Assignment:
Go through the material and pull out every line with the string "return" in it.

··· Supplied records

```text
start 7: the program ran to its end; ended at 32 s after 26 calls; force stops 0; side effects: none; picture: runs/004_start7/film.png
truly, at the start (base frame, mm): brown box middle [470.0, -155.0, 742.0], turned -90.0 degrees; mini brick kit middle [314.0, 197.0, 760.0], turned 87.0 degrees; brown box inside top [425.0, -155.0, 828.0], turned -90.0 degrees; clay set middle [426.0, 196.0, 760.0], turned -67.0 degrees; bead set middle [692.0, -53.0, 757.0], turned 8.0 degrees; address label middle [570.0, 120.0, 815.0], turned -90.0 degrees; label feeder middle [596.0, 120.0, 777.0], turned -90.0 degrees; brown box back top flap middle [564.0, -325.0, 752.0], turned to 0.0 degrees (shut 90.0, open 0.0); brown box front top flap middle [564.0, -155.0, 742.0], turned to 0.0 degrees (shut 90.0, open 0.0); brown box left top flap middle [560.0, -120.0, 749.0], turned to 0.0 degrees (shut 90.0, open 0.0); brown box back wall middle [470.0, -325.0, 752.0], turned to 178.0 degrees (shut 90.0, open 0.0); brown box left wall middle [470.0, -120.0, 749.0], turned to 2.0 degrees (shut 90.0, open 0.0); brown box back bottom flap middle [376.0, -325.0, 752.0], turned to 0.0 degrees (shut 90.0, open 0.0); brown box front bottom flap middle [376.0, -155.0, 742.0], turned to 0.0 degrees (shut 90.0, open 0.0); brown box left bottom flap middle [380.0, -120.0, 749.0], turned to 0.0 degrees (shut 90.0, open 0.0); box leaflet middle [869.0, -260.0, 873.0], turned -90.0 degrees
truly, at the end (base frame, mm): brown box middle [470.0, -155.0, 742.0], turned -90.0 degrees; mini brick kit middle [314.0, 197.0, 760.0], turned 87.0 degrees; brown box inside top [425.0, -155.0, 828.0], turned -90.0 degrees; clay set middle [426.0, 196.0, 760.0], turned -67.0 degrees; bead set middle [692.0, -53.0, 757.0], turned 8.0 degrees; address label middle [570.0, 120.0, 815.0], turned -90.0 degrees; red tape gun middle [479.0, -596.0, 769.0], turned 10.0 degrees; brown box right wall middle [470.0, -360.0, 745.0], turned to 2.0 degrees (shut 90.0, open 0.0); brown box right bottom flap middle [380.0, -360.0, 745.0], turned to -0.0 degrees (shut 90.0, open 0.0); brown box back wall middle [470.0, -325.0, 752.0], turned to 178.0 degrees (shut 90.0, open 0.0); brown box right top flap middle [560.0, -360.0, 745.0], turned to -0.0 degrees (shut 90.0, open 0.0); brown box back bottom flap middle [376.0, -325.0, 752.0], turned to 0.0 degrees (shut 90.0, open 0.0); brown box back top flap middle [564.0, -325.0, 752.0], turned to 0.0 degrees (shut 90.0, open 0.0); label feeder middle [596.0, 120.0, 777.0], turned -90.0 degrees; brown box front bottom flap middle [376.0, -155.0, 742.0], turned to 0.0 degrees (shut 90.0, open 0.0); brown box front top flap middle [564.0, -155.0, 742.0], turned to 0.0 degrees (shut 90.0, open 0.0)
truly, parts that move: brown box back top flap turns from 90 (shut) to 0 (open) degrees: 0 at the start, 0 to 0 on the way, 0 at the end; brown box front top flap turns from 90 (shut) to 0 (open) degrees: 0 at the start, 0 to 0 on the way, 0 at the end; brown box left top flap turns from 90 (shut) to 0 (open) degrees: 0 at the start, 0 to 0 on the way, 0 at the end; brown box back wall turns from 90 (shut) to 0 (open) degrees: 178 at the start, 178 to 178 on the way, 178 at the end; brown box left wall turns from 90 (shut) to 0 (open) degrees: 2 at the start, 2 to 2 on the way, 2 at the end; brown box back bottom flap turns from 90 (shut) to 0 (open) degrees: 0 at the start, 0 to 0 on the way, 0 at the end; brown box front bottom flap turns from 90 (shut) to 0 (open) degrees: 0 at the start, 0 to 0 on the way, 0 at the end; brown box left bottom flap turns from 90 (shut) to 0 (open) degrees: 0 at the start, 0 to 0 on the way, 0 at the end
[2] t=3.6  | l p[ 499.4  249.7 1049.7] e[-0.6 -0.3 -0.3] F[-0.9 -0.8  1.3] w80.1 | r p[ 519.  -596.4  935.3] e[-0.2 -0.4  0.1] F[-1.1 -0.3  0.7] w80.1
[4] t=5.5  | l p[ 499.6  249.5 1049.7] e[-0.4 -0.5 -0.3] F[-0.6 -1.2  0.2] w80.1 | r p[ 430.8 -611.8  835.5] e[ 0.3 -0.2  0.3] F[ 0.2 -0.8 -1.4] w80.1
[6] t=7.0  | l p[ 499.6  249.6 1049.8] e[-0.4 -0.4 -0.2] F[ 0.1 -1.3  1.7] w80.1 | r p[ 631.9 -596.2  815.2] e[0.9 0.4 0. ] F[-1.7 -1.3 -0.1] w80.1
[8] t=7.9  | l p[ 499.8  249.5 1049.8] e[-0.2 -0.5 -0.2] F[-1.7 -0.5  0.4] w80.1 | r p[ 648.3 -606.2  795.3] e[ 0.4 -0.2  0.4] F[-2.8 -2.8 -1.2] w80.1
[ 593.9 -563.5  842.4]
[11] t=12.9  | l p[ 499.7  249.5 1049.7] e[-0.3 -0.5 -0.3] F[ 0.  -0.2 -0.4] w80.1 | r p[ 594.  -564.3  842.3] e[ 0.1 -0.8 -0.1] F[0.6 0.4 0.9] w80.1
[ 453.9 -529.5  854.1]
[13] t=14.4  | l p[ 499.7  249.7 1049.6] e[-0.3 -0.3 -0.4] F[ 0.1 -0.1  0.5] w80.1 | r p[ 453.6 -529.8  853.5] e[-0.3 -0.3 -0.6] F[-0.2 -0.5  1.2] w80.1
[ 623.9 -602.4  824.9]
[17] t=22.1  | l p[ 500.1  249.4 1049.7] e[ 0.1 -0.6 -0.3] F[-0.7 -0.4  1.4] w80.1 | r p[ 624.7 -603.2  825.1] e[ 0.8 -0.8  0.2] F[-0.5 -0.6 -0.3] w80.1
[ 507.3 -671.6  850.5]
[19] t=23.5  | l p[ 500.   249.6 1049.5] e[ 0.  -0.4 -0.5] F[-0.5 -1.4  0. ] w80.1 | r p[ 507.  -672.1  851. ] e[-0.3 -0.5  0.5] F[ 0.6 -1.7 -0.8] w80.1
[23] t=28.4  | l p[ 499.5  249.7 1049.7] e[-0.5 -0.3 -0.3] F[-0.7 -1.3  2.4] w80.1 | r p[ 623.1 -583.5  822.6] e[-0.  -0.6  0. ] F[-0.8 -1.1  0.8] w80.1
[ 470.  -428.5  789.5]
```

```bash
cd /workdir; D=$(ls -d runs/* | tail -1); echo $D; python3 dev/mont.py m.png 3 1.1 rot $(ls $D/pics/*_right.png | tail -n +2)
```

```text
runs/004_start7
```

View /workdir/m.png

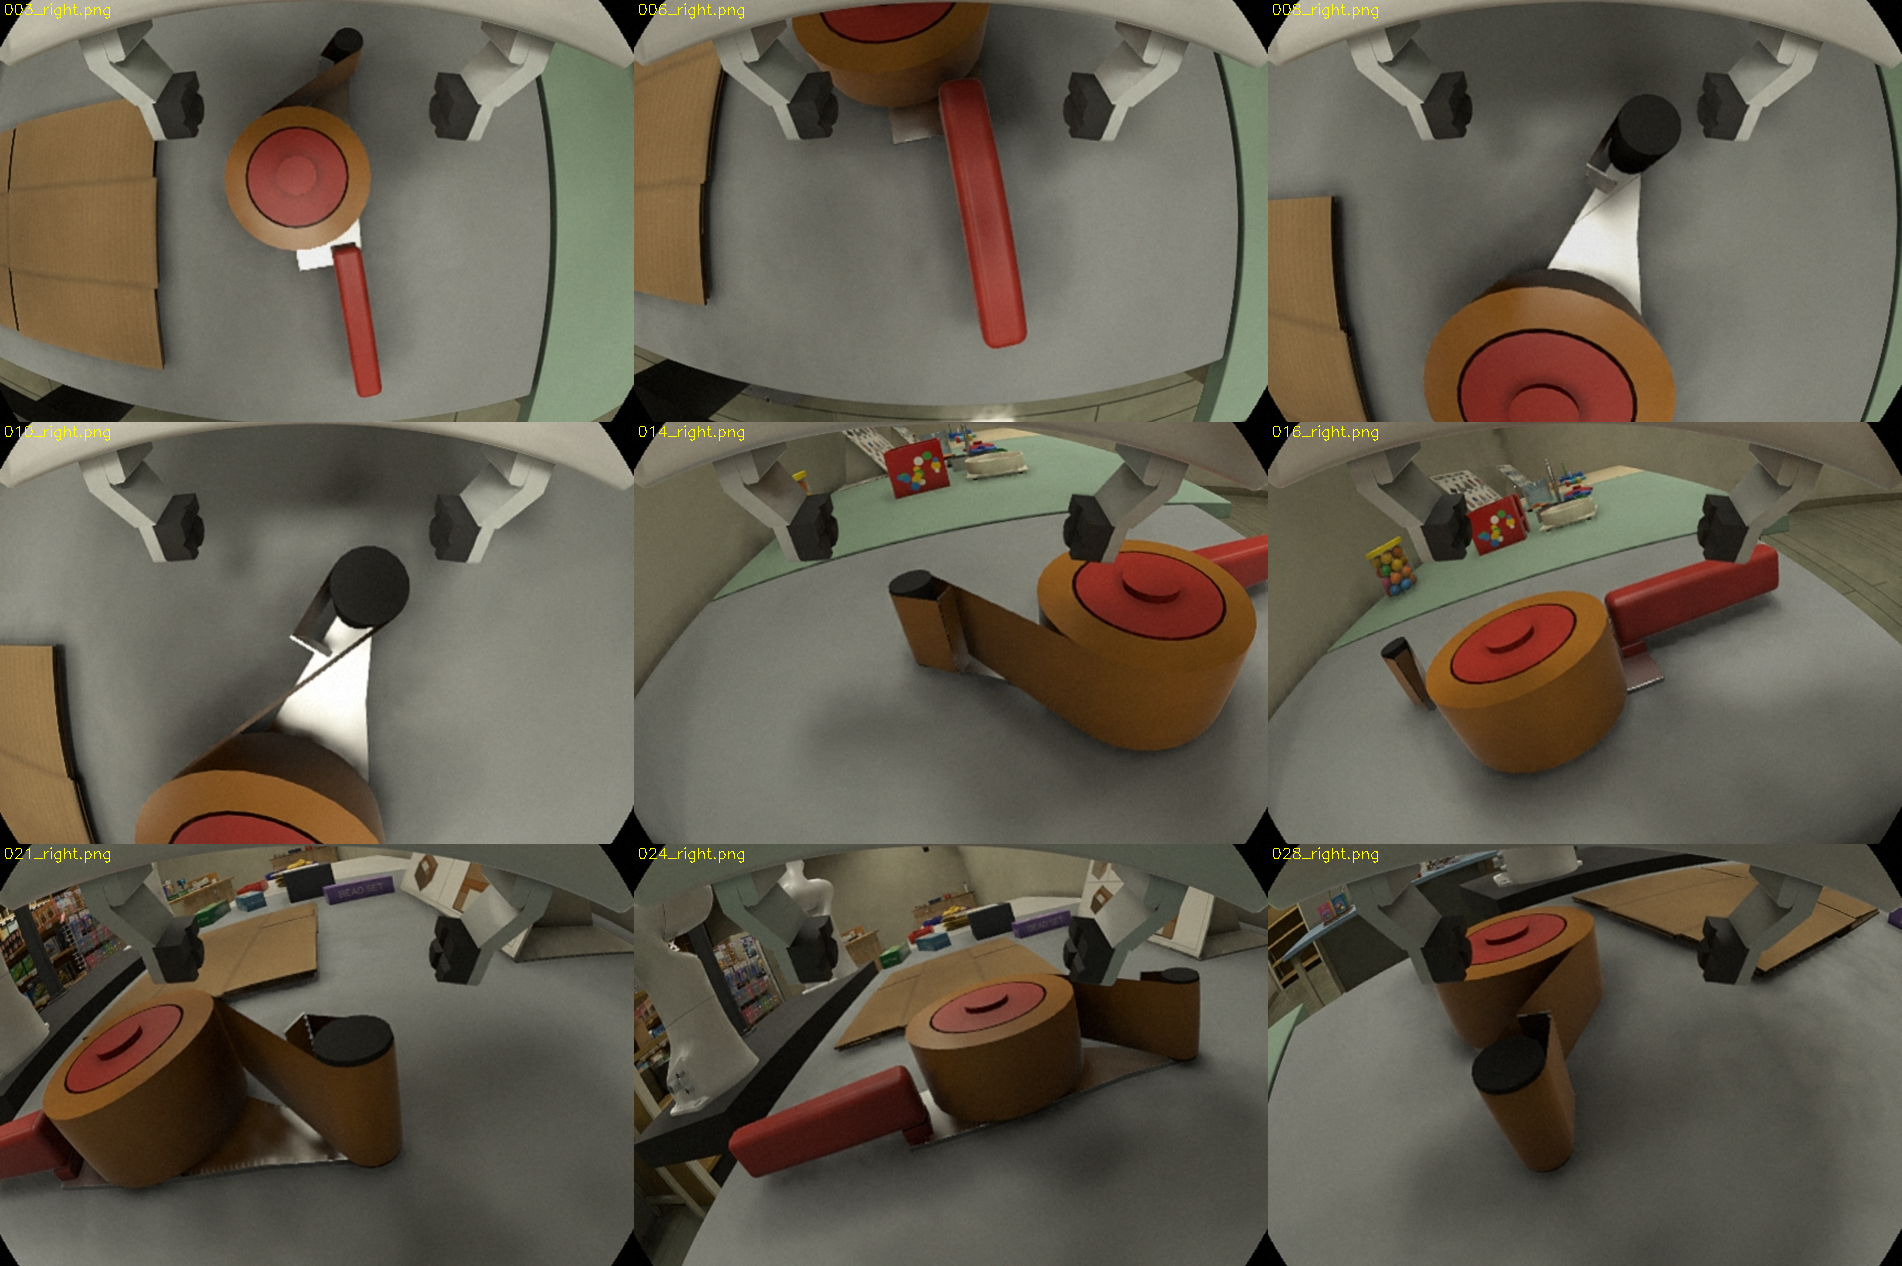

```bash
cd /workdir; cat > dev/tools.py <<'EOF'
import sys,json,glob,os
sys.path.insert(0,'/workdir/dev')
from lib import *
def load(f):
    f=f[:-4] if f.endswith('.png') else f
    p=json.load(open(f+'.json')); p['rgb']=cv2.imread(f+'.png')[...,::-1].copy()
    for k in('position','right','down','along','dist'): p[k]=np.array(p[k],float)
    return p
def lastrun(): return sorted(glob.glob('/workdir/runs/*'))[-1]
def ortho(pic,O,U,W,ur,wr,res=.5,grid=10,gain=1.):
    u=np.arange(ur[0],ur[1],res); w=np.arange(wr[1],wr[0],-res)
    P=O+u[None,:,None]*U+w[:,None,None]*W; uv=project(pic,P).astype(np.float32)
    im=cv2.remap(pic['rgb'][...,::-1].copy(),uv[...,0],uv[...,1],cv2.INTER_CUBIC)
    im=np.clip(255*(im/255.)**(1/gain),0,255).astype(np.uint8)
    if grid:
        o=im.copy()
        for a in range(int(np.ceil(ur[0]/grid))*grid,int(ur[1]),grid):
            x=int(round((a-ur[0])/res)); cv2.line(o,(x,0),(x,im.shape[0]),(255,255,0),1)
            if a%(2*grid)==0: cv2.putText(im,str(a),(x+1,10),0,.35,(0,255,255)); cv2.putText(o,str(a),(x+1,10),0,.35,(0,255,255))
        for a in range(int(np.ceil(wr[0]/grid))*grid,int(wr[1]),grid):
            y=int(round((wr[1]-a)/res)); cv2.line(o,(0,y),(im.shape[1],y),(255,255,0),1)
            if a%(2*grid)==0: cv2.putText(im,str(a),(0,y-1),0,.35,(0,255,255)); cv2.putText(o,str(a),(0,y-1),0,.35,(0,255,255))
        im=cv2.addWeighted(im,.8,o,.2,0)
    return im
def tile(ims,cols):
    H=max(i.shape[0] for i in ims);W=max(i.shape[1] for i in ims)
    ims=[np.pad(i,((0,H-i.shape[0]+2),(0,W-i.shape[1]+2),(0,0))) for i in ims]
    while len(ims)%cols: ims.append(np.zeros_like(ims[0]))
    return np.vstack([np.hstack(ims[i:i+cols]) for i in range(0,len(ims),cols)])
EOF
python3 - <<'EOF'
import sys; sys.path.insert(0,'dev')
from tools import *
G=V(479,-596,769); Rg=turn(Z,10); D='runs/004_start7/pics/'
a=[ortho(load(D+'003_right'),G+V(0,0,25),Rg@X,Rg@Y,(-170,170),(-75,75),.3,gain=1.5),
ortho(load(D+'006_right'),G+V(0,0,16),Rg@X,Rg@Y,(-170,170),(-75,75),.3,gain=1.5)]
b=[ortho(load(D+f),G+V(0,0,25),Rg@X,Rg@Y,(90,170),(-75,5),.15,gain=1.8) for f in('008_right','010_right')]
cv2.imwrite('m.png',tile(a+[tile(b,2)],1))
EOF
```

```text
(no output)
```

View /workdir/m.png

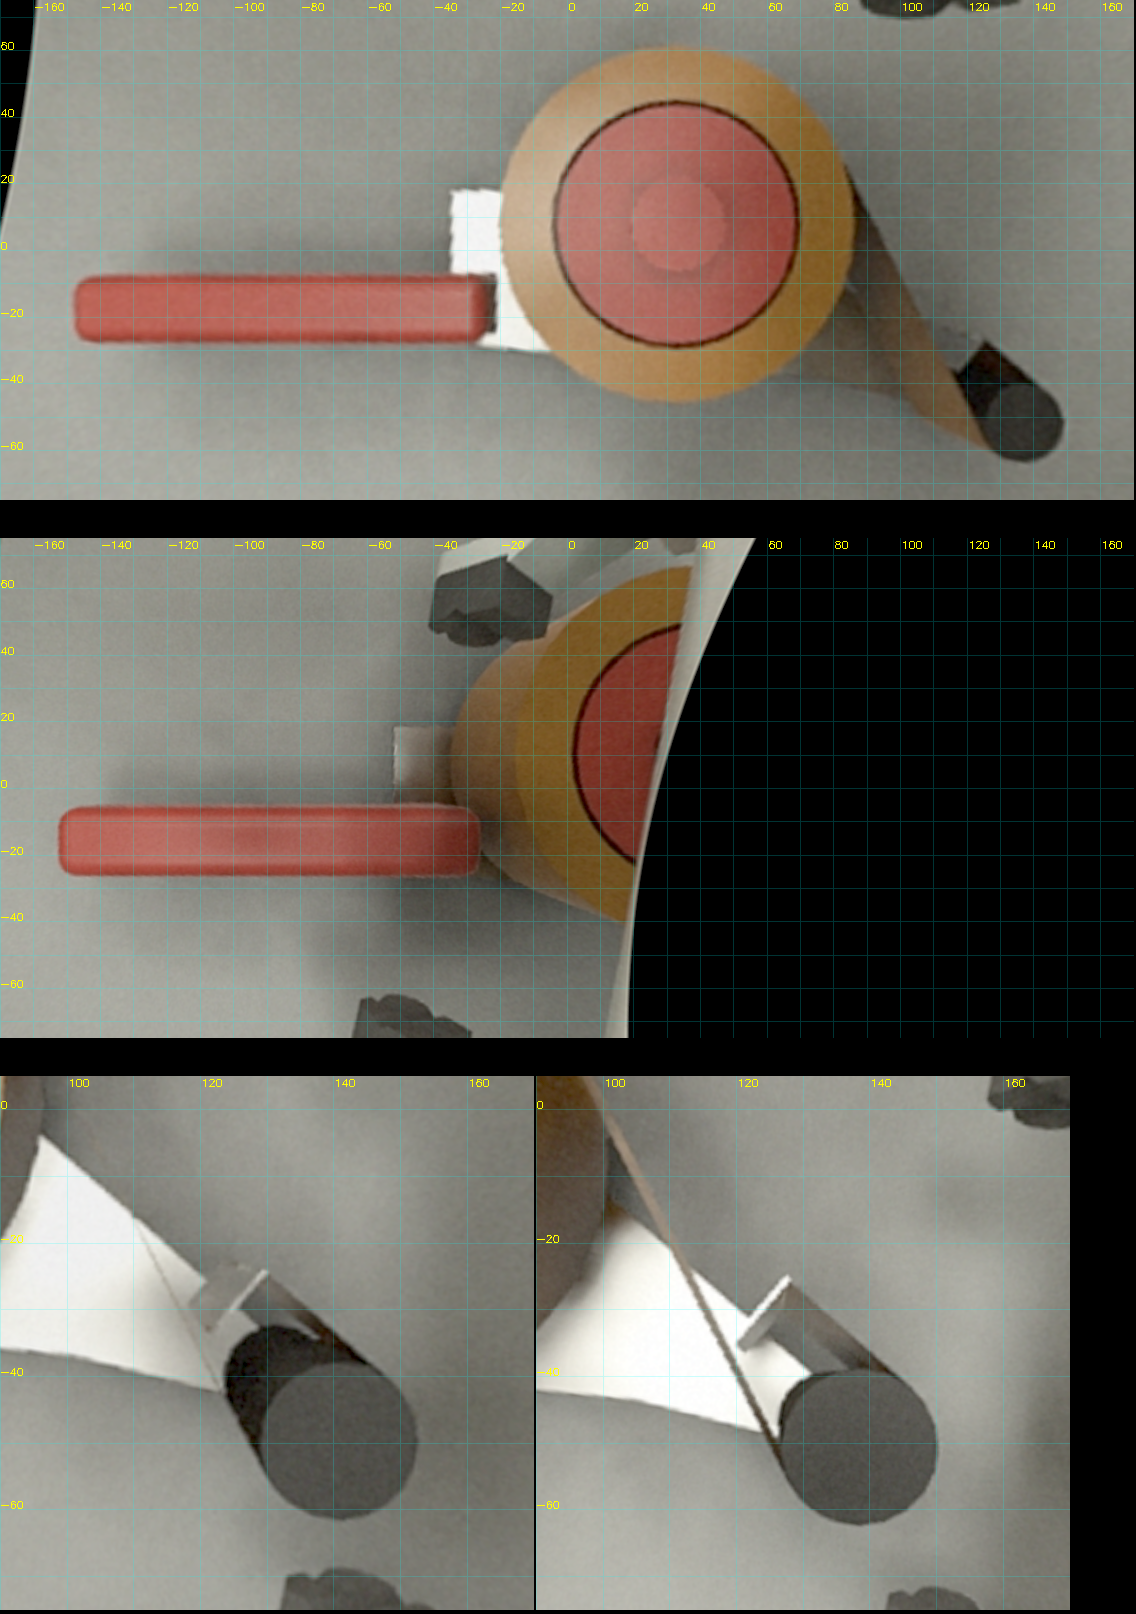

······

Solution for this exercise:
    return p
def lastrun(): return sorted(glob.glob('/workdir/runs/*'))[-1]
    return im
    return np.vstack([np.hstack(ims[i:i+cols]) for i in range(0,len(ims),cols)])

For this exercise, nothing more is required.